Слава отца как портретиста, можно сказать, просияла в эти годы. Со всех сторон поступали заказы. Это дало ему возможность зажить своим домом. В 67 году он женился на юной, подававшей надежды актрисе Александрийского театра — Елене Тимофеевне Лебедевой, «Леночке», внебрачной дочери гр. В. Адлерберга, министра двора при Николае I. У графа (портрет его сохранился в папках Константина Егоровича) была связь с женщиной-латышкой, имевшей на него большое влияние. Эту «фаворитку» (как говорили тогда, — она по-видимому была близка и с Николаем I) звали Минна Ивановна. Леночка, не ладившая с матерью, получила образование в Швейцарии и ездила в Россию к графу в качестве его воспитанницы. Он умер только в 84 году, мой отец не поддерживал с ним отношений. С сыном старого графа Александром Владимировичем (флигель-адьютант еще при Николае I, министр Двора и доверенное лицо Александра II, вышел в отставку в 82 году, скончался в 89) Константин Егорович познакомился за несколько лет до мученической смерти государя.
Первый брак отца был счастлив, хотя недолог. Леночка внесла в его рассеянную «богемную» жизнь много любви и чуткой общительности. Она была хрупка, болезненна и не могла считаться красивой, но от внешности ее и от всей «манеры быть» исходила неизъяснимая прелесть. Так вспоминал о ней отец. Елена Тимофеевна недурно рисовала сама и страстно увлекалась музыкой; композиторы, певцы, пианисты любили бывать в мастерской Маковских запросто, дышалось у них легко и было много музыки, пения. Особым вниманием пользовалась русская музыка задолго до того, как она вошла в сознание широкой столичной публики. С четой Маковских дружила начинавшая тогда новаторскую свою деятельность «могучая кучка»: Мусоргский и предшественник его Даргомыжский, Балакирев, Бородин, Римский-Корсаков, Кюи.

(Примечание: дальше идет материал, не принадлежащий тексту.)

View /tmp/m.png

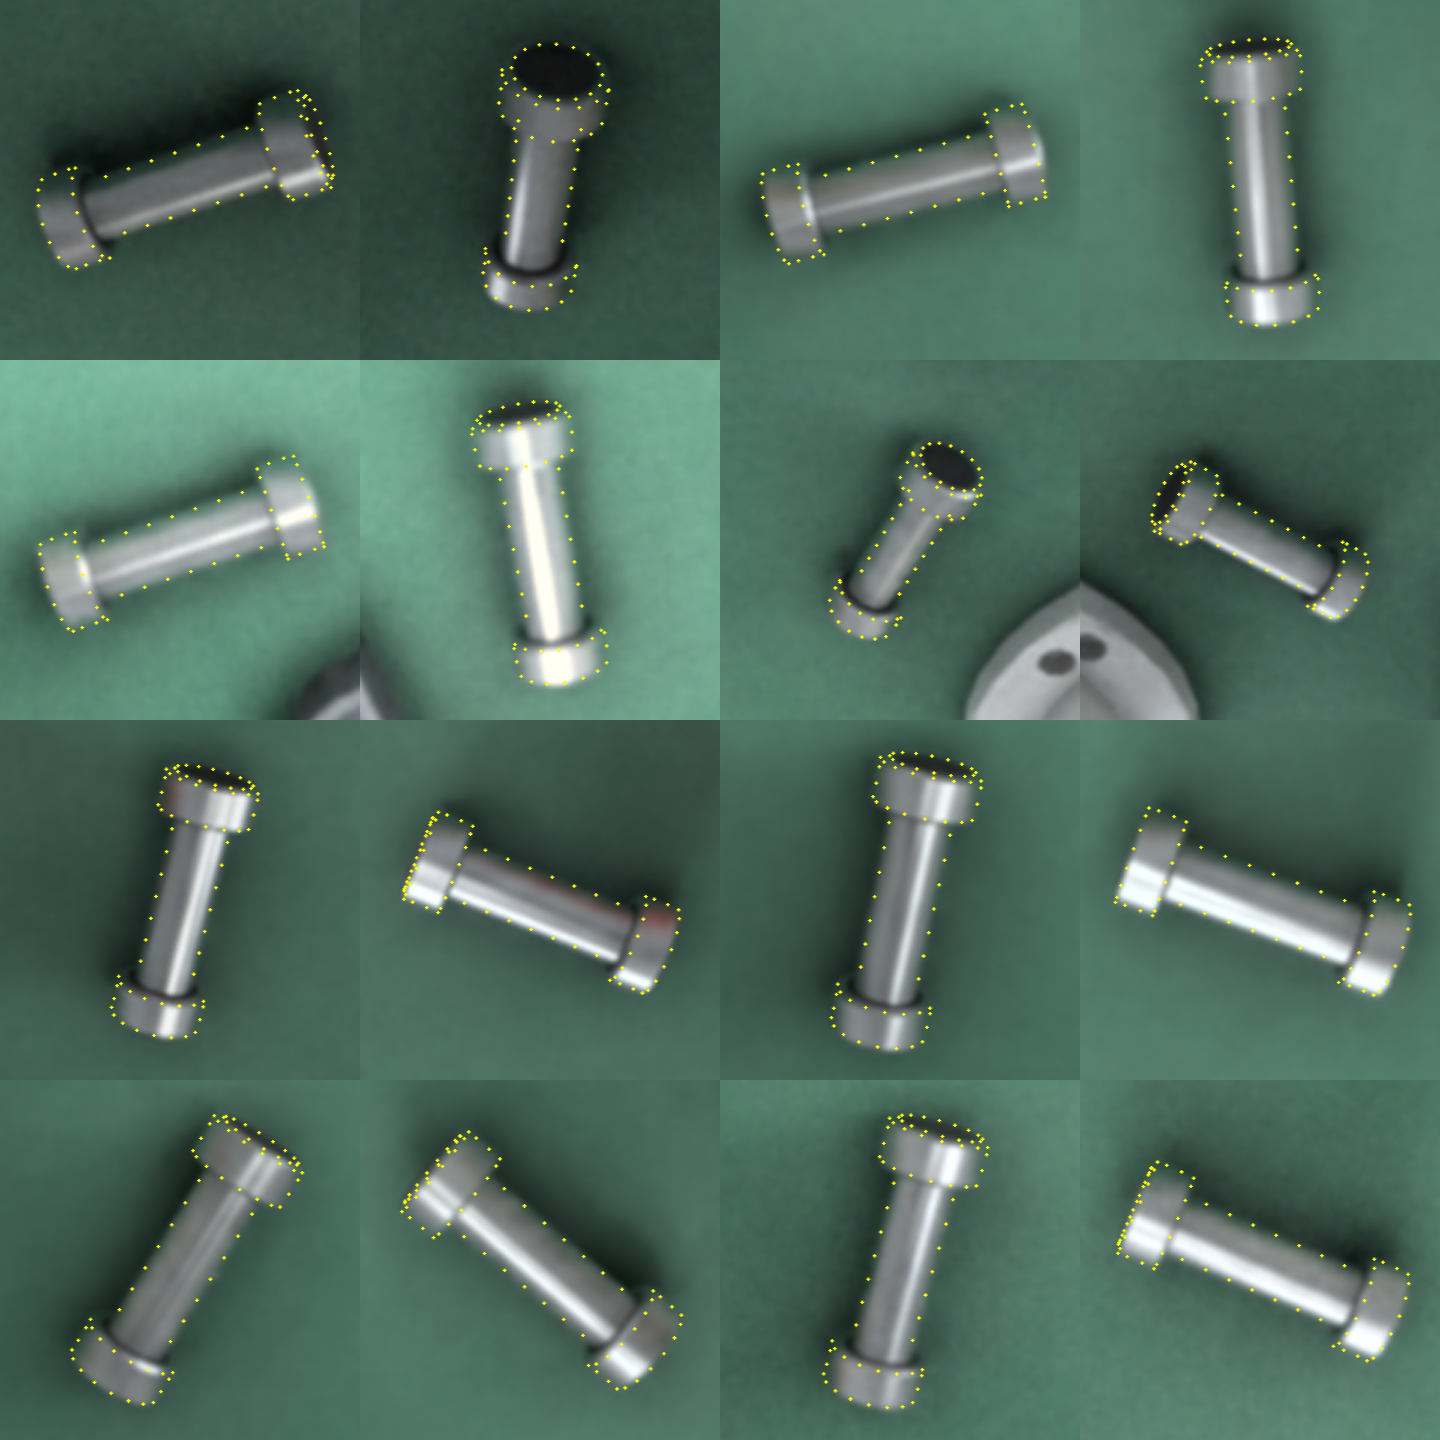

М. Цетлин в очерке, посвященном В. В. Стасову, рассказывает (вероятно, заимствовано из писем Бородина, изд. Госиздатом):
«Кучкисты вообще были в моде. Их известность стала выходить за пределы узко-музыкальных сфер, ширилась, как круги на воде от брошенного камня. Так, популярный уже в то время художник Маковский и вся его семья просто бредили новой музыкой, не знали, как залучить к себе ее представителей. Бородин стал бывать у них, и жена Маковского, тоже художница, рисовала его портрет. В доме Маковских поставили даже «Каменного Гостя» целиком (и «Хованщину» Мусоргского, частями, — С.М.); там только и разговоров было, что о новой музыке, о реализме в искусстве и т. д. Маковские целый день млели и таяли от новой музыки, бранились с ее противниками, плакали от восторга. — Маленькая Маня, дочка художника (ее звали не Маня, а Наташа, — С.М.) долго недоумевала, почему тетя «Сашок» (Александра Егоровна, — С.М.) всё плачет за роялем. Наконец решила, что «Сашок» жалеет музыку. Другая девочка Маня (дочь Марии Егоровны, Смирновой по мужу, — С.М.), ее кузина, пела целый день бородинскую «Спящую Княжну». Она сама подбирала на рояли аккомпанимент и старательно выводила детским фальцетом, ставя ударение на «ли»:
Ей особенно нравились в конце интервалы секунды. «Вот оно молодое поколение, небось сразу всё схватывает, — шутил Бородин, трепля по щечке свою поклонницу»[2].
Из портретов отца за этот ранний период крепко запомнился мне семейный в натуральную величину (он тоже висел у нас в детской). На этом большом холсте, относящемся к 69 или 70 году, за утренним чайным столом расположились Любовь Корнеевна и Елена Тимофеевна, а у них в ногах — те самые девочки, любительницы бородинской музыки: Маня Смирнова, впоследствии певица, дебютировала в 90 годах на Мариинской сцене, и Наташа, внебрачная дочь отца (наследие какого-то студенческого романа, она жила в нашей семье до позднего своего замужества, мы звали ее Татинькой).
Этот портрет, о котором с похвалой упоминает и Стасов, на мой взгляд один из самых пленительных по серьезности и простоте живописной трактовки — портрет, похожий на жанровую сцену, отражающую домашний быт эпохи, быт семьи, жившей уютно, просто, любовно. Очень русский портрет, без всякого уклона к эффекту, к показной роскоши красок, живопись еще провинциально-бедная, зато без «плохого» Парижа. Но больше всего приманивало меня лицо Елены Тимофеевны — задумчивое, ласковое, болезненно-бледное, с черными прищуренными глазами и по-детски пухлым ртом. В лице отразились и нежная доброта, и ум, и обреченность. Такой и была она в жизни, оборвавшейся на четвертом году брака. После рождения сына (умер нескольких месяцев) у нее обнаружился процесс в легких. По совету врачей, отец увез больную жену в Египет: жаркий юг считался тогда целительным для слабогрудых. Там, через год приблизительно, она и скончалась — в Каире.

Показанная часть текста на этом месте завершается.